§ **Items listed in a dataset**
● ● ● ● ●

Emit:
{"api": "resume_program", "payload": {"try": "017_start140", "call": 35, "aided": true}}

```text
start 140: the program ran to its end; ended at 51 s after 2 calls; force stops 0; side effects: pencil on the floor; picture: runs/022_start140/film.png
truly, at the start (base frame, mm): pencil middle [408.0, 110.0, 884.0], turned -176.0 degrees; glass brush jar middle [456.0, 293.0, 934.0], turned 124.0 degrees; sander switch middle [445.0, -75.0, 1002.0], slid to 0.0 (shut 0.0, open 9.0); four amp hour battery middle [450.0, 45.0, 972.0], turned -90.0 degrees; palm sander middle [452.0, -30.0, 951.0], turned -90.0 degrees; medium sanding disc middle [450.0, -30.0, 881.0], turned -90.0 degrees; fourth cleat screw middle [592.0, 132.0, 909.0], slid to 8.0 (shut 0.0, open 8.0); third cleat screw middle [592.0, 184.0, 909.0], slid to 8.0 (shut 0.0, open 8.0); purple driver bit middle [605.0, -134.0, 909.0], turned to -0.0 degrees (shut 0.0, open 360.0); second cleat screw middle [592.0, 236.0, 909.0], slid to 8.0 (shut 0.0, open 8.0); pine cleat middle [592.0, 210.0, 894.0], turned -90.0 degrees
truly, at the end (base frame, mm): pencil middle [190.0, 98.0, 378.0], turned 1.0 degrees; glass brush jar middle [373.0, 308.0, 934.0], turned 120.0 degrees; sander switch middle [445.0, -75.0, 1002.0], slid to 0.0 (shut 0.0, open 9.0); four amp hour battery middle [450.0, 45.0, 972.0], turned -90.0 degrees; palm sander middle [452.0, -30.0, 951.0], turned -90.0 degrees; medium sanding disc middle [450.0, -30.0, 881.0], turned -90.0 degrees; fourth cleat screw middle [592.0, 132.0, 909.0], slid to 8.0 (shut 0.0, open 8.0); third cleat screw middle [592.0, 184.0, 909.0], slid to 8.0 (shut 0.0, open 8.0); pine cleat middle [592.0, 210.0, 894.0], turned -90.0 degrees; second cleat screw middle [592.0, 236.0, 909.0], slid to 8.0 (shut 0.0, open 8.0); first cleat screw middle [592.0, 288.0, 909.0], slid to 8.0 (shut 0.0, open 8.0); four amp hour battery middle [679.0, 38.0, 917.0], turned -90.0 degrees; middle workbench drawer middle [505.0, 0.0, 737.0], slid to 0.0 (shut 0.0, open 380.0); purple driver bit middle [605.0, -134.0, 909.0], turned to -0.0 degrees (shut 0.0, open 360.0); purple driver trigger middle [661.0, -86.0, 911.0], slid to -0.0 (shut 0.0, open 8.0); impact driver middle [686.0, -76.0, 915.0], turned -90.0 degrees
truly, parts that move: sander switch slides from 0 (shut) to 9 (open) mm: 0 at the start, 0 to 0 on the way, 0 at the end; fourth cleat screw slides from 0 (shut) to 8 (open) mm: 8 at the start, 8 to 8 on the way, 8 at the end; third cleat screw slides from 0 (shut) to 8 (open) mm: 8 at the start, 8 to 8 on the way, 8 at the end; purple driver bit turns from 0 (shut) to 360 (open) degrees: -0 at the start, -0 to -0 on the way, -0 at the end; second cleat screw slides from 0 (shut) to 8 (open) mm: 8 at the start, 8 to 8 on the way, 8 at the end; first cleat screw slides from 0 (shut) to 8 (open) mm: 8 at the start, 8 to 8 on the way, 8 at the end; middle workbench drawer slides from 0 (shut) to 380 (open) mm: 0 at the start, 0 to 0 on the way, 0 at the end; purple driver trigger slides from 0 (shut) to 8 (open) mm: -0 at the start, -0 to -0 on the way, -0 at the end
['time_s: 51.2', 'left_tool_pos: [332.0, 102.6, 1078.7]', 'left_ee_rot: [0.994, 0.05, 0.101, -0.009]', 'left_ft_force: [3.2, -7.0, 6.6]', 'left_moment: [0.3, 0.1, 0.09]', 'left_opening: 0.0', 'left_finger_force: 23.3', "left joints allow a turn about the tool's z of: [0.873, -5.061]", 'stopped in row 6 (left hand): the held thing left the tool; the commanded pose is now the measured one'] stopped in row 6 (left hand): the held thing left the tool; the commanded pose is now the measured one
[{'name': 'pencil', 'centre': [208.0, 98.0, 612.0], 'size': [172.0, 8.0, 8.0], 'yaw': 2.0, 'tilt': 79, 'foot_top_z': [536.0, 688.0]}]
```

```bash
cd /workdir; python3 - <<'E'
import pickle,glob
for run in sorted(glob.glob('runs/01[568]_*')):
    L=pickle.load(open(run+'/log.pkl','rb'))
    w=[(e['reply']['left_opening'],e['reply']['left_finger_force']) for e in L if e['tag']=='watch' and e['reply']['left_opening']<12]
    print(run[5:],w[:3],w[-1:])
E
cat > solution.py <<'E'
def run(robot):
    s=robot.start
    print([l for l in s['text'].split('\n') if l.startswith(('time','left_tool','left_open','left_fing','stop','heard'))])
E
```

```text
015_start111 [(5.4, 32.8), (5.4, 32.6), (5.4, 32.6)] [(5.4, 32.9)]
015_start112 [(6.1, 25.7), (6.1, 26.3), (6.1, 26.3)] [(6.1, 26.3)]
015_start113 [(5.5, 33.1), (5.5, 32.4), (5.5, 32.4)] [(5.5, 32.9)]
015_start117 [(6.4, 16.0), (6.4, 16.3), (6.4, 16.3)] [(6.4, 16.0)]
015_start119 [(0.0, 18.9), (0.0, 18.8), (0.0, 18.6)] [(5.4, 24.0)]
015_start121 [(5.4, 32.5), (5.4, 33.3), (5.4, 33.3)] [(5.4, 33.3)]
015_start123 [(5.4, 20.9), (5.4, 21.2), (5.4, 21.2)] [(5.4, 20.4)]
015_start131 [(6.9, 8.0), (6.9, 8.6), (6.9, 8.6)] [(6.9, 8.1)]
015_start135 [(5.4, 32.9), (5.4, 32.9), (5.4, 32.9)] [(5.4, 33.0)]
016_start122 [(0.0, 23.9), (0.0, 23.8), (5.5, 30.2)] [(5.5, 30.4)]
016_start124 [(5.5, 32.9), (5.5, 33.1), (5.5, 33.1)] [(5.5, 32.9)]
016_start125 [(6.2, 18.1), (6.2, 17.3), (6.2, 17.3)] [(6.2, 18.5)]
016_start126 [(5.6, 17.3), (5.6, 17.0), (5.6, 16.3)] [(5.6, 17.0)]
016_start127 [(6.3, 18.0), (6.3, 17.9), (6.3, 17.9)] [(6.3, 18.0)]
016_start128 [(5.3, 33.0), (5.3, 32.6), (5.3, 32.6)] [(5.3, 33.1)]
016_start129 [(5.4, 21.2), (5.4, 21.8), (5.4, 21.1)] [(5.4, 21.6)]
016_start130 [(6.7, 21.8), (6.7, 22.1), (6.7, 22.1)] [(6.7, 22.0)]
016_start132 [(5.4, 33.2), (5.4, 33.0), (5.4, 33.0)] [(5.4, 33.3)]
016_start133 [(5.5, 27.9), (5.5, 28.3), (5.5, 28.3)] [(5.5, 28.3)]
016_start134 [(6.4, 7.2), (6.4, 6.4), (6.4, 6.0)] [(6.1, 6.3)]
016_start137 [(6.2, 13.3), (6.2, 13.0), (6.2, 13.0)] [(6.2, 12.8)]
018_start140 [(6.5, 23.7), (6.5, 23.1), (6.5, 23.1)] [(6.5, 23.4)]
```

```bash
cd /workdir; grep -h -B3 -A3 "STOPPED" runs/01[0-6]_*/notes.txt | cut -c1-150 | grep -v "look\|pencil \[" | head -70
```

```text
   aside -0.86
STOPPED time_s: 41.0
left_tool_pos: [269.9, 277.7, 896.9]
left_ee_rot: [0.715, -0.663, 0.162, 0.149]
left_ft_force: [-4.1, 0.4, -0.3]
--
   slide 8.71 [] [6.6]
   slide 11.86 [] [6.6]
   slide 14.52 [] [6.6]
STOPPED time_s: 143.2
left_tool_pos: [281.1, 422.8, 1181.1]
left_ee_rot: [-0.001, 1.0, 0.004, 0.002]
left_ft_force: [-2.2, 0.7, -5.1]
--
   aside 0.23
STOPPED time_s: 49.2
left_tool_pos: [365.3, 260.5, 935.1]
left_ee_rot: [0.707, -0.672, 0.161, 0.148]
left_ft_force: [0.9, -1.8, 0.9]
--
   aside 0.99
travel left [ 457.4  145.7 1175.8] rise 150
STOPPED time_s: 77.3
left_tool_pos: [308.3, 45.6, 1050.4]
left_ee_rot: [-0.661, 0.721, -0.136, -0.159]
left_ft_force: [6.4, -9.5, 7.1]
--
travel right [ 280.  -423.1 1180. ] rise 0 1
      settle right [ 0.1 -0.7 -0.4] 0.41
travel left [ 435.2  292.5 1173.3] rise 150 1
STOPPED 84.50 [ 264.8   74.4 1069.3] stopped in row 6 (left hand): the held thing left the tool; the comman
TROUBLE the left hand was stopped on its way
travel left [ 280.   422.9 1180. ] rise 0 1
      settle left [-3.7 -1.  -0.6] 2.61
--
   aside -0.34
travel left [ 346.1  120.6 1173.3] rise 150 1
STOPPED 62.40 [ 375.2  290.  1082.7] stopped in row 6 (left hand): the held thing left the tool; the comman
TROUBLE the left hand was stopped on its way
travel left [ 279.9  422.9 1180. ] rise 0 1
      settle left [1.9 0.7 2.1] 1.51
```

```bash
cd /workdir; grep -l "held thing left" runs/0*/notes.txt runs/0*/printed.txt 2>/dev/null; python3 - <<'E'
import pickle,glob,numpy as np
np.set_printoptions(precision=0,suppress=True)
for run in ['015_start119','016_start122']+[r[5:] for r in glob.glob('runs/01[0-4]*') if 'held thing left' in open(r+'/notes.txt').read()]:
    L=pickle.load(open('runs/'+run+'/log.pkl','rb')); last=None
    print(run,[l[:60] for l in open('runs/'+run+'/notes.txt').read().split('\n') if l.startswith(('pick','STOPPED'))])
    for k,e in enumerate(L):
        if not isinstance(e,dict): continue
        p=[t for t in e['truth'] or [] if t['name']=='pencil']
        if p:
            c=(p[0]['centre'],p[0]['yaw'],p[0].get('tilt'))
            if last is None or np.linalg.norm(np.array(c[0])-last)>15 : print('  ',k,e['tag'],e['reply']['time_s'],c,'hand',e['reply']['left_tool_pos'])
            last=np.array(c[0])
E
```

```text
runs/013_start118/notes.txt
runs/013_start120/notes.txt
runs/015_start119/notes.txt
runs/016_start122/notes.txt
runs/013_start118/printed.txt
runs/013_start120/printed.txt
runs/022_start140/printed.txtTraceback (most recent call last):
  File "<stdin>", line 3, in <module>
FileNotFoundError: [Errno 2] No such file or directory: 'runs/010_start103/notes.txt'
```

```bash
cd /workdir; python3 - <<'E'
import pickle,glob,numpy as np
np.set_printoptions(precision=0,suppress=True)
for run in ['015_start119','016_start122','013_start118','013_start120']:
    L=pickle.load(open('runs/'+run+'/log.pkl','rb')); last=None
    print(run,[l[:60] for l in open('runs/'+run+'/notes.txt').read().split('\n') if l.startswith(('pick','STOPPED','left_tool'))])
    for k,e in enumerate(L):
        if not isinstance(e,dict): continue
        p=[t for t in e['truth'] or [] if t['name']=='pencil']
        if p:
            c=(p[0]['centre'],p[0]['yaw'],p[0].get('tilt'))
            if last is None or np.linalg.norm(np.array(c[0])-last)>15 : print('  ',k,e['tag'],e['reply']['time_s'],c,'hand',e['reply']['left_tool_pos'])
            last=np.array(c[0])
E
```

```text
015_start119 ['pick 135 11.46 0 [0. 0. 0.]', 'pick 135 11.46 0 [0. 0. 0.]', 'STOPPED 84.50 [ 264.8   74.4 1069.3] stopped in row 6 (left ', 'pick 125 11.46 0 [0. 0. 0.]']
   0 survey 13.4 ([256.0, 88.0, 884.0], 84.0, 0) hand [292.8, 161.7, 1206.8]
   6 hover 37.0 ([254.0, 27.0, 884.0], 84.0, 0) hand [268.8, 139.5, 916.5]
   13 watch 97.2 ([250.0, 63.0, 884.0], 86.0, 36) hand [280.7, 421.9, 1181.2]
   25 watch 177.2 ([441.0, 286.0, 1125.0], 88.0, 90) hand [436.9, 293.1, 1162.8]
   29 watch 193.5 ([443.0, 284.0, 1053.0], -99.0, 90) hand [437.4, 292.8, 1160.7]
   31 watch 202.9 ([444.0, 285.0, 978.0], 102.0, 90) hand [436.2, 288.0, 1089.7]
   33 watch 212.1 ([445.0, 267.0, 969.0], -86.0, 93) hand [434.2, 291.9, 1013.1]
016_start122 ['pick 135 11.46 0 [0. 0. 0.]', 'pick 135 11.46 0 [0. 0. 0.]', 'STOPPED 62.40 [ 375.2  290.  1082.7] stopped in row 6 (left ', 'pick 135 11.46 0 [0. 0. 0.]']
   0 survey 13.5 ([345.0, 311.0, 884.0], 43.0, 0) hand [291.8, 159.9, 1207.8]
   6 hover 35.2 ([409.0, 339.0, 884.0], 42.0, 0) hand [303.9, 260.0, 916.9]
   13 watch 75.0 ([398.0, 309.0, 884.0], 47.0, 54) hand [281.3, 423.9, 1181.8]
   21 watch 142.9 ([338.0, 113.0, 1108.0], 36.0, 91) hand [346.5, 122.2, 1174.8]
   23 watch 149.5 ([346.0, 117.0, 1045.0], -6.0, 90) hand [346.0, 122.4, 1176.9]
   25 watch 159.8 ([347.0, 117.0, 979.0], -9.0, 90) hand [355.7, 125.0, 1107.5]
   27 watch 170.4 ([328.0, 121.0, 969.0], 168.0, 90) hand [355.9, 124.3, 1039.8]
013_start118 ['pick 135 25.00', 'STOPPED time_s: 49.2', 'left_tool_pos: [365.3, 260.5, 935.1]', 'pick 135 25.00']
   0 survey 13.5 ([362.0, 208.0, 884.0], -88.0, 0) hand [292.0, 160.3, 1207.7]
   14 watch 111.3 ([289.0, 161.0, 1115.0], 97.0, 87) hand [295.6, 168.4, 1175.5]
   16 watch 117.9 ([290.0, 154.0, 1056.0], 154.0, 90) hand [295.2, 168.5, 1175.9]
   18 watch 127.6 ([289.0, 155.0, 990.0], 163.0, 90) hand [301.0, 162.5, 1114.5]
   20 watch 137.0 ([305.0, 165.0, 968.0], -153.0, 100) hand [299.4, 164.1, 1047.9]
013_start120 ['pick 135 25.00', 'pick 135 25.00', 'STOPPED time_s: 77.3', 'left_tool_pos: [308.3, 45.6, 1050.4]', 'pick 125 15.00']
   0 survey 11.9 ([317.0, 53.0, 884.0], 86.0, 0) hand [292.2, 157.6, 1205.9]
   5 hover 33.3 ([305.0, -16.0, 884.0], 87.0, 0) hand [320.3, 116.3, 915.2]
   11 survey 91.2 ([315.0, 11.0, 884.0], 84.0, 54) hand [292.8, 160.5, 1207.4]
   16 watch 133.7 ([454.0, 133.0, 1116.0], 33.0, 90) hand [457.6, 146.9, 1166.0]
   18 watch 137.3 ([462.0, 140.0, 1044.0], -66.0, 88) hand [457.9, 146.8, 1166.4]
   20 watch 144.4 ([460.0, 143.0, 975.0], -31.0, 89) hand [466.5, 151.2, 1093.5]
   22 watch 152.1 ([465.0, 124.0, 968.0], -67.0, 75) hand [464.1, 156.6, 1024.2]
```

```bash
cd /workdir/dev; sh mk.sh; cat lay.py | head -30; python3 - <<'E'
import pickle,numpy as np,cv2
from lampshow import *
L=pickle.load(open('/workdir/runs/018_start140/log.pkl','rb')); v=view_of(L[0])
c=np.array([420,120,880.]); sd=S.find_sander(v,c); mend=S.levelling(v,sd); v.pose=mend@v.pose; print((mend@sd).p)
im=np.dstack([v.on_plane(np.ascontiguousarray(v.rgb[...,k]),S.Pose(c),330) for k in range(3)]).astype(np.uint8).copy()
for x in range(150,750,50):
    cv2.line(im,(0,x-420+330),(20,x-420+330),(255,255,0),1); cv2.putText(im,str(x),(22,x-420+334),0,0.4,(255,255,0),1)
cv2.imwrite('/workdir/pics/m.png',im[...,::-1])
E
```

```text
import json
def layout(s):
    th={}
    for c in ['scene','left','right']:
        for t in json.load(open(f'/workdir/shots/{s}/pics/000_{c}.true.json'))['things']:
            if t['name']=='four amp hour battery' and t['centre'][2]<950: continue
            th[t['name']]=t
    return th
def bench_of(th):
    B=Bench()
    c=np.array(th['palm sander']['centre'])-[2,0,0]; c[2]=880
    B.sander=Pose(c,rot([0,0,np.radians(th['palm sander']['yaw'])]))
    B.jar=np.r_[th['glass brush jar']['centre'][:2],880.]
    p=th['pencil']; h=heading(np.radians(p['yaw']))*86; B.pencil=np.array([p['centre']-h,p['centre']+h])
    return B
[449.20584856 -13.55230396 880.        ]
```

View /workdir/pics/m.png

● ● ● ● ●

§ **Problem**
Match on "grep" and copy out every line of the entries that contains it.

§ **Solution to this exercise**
cd /workdir; grep -h -B3 -A3 "STOPPED" runs/01[0-6]_*/notes.txt | cut -c1-150 | grep -v "look\|pencil \[" | head -70
cd /workdir; grep -l "held thing left" runs/0*/notes.txt runs/0*/printed.txt 2>/dev/null; python3 - <<'E'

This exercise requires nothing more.